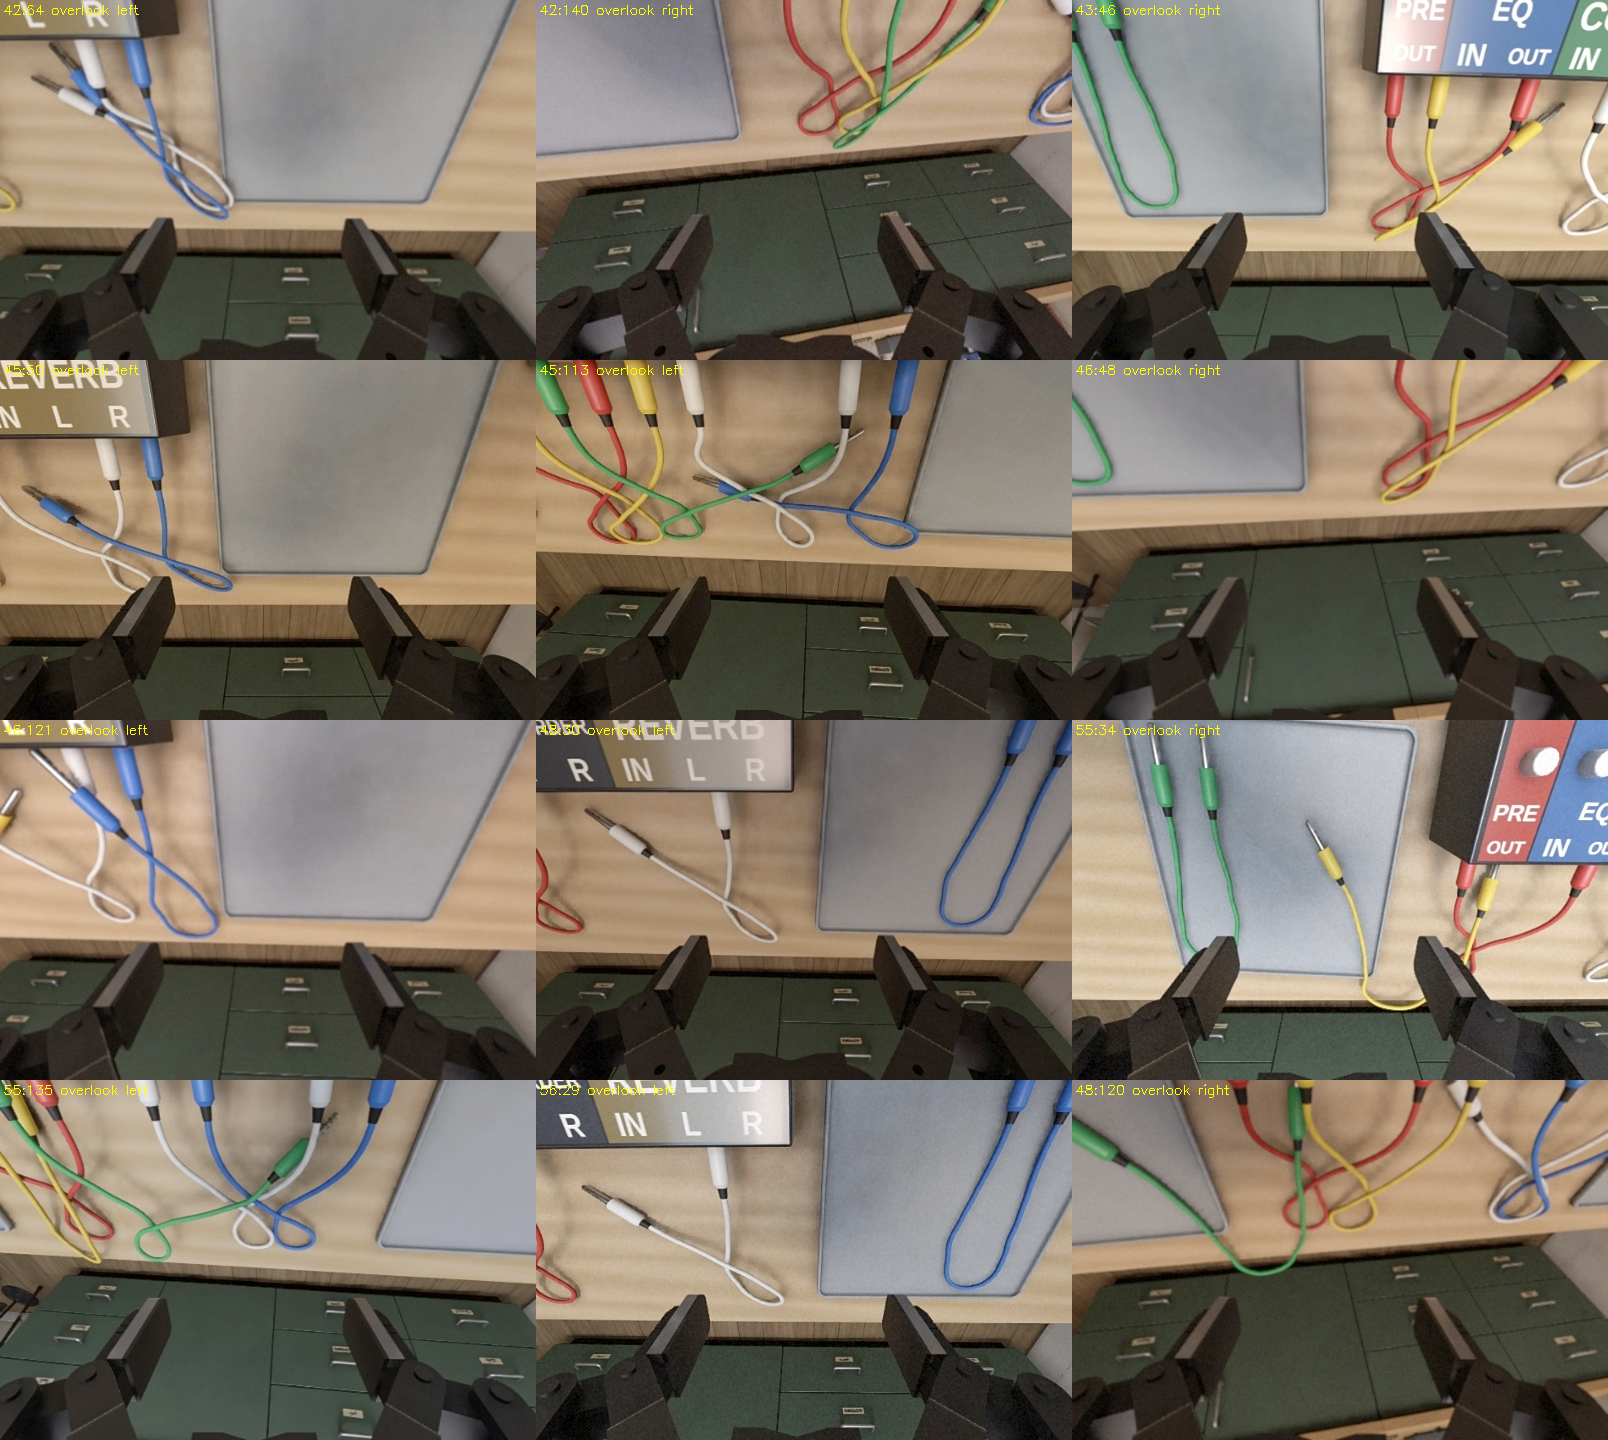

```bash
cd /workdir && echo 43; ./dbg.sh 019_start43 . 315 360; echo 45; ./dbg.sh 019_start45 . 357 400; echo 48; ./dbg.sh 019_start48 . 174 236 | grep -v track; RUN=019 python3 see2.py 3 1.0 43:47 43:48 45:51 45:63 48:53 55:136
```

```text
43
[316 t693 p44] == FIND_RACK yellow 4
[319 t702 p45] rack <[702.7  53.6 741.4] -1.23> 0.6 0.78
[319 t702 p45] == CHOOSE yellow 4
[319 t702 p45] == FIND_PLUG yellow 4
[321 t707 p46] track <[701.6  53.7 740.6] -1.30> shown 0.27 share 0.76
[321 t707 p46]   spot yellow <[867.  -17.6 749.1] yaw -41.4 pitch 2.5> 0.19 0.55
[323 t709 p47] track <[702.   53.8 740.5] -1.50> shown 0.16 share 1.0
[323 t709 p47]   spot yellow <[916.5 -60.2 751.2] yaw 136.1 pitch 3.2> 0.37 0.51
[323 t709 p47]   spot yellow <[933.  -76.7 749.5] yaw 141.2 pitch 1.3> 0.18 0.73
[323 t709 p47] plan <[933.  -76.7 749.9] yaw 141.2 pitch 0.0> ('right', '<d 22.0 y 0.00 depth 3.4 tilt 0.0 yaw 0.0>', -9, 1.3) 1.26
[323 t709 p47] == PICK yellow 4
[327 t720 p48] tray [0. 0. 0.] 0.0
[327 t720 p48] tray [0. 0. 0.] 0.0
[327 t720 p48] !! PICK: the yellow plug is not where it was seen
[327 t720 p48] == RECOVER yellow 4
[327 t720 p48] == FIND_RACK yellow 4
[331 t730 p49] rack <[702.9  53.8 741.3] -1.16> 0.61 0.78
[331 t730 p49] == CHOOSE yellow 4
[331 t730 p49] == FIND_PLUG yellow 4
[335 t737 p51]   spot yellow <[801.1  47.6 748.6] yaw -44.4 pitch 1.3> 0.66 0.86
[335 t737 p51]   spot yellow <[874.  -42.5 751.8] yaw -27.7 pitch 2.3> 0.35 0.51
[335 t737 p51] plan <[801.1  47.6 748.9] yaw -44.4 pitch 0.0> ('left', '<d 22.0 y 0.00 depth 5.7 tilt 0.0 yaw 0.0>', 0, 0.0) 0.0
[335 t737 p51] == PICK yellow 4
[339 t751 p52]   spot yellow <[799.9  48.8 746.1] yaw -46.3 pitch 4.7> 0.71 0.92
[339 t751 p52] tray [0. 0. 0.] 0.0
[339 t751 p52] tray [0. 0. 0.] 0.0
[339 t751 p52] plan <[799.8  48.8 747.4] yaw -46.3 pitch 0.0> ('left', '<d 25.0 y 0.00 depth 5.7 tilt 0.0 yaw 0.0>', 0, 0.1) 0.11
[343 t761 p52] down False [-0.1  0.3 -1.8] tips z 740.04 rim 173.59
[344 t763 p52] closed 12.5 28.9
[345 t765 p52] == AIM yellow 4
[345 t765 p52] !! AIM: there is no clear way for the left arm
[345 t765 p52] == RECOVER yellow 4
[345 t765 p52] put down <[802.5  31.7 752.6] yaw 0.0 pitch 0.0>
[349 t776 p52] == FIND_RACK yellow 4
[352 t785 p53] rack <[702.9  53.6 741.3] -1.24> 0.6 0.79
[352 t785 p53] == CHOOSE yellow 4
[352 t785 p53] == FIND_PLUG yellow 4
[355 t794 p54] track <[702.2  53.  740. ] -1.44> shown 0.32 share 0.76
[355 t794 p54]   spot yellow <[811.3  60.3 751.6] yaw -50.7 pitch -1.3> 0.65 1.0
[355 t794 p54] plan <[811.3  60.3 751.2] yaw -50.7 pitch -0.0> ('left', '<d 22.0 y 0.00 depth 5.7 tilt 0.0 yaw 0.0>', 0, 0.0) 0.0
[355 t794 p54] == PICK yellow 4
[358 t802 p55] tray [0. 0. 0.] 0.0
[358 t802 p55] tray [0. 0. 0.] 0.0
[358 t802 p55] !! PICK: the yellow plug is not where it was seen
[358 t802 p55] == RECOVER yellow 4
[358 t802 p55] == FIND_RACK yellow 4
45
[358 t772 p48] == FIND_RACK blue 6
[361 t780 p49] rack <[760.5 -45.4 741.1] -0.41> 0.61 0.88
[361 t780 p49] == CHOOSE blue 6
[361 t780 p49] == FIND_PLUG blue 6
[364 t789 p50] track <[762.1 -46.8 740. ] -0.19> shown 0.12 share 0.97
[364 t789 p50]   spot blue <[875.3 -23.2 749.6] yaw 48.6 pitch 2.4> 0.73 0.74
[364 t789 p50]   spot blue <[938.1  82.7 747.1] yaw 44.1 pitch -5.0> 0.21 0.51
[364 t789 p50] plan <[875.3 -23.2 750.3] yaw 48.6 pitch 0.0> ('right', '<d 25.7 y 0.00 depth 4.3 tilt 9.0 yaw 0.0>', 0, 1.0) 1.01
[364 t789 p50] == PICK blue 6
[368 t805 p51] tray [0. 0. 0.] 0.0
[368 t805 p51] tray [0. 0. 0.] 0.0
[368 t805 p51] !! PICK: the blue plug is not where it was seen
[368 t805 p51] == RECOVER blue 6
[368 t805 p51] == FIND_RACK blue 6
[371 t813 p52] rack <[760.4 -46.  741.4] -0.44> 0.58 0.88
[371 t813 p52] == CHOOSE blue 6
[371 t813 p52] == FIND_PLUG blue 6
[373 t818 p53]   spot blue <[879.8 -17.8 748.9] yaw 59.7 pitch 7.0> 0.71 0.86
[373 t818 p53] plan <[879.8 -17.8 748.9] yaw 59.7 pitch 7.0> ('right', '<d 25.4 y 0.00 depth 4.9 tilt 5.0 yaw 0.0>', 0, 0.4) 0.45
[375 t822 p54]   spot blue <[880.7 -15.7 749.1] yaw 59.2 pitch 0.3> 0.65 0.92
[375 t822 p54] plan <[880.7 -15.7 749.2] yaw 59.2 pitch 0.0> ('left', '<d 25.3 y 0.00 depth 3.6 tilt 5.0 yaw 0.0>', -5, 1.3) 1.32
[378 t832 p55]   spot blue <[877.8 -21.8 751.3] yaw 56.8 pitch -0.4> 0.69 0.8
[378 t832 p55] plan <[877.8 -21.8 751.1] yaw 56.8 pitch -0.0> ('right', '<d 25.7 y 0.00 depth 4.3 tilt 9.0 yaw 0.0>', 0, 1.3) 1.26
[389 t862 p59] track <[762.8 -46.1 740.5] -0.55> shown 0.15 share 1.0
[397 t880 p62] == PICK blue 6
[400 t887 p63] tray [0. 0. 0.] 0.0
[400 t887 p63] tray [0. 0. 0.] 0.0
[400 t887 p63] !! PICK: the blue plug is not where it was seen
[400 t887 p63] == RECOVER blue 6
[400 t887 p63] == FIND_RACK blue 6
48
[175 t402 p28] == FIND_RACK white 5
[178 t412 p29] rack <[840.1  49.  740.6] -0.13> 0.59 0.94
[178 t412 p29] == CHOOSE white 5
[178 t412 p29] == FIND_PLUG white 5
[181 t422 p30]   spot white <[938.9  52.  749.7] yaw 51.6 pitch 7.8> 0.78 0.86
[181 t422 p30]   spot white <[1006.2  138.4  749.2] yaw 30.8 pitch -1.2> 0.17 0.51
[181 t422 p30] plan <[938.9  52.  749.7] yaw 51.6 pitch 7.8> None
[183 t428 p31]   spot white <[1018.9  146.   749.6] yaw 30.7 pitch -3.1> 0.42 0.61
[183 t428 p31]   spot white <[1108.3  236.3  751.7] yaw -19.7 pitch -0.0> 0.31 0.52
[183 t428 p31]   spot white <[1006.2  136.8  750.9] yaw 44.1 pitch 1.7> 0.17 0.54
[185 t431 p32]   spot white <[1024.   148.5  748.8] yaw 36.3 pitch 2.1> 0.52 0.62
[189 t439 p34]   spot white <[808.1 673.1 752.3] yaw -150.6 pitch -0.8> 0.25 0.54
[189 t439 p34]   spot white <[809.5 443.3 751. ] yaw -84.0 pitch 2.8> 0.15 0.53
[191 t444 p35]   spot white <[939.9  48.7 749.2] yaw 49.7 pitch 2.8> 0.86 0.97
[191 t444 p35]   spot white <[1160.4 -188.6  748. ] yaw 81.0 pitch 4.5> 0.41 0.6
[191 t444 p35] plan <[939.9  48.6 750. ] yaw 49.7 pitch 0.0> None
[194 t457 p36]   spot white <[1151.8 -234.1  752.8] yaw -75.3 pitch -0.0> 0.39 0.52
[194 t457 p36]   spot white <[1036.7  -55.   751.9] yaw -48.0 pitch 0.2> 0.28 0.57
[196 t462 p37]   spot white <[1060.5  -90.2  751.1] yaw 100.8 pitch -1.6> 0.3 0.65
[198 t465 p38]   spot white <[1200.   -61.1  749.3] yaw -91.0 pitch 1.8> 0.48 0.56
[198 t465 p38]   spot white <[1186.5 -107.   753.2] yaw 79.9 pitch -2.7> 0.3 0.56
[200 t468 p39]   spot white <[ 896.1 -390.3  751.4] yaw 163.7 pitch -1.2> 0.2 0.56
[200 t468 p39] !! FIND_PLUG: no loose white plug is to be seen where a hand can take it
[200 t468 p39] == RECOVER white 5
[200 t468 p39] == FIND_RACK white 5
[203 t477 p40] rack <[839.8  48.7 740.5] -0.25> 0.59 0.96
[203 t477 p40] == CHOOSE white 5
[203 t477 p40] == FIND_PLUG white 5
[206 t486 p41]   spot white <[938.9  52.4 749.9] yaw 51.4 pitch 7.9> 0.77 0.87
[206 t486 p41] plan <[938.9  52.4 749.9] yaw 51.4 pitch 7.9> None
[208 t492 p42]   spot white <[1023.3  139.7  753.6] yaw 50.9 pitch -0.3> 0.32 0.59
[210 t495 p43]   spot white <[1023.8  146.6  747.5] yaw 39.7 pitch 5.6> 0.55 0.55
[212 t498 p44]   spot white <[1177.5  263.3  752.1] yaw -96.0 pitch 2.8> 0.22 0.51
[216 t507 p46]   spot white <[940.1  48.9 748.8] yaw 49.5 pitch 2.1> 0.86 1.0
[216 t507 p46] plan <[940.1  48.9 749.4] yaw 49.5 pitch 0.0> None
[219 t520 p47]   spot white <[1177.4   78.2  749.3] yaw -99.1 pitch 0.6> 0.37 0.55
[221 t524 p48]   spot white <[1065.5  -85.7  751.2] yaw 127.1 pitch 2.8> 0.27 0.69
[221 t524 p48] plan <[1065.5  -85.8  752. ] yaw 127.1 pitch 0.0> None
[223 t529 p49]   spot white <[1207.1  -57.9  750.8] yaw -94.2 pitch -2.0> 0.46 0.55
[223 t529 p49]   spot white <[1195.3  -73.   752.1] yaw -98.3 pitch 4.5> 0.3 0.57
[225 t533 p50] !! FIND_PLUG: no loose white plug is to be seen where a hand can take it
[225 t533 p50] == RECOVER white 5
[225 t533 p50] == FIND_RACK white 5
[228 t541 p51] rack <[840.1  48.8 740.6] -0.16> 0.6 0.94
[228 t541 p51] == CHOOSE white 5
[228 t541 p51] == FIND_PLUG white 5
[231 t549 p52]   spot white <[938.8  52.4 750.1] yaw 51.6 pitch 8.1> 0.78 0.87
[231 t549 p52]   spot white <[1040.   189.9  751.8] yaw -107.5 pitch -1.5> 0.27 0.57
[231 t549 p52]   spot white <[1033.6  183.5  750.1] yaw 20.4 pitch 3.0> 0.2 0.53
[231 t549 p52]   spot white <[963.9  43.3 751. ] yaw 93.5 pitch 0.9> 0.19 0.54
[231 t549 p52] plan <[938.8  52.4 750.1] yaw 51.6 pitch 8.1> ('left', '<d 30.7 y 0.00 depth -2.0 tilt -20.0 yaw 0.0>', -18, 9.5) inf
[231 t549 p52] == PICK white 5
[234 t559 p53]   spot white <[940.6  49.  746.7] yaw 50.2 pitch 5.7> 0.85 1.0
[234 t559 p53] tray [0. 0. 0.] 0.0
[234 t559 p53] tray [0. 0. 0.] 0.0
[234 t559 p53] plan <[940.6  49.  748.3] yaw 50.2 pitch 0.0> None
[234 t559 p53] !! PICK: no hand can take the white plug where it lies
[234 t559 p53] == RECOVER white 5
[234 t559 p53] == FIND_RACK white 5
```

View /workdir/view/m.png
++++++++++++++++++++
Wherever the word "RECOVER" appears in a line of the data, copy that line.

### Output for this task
[327 t720 p48] == RECOVER yellow 4
[345 t765 p52] == RECOVER yellow 4
[358 t802 p55] == RECOVER yellow 4
[368 t805 p51] == RECOVER blue 6
[400 t887 p63] == RECOVER blue 6
[200 t468 p39] == RECOVER white 5
[225 t533 p50] == RECOVER white 5
[234 t559 p53] == RECOVER white 5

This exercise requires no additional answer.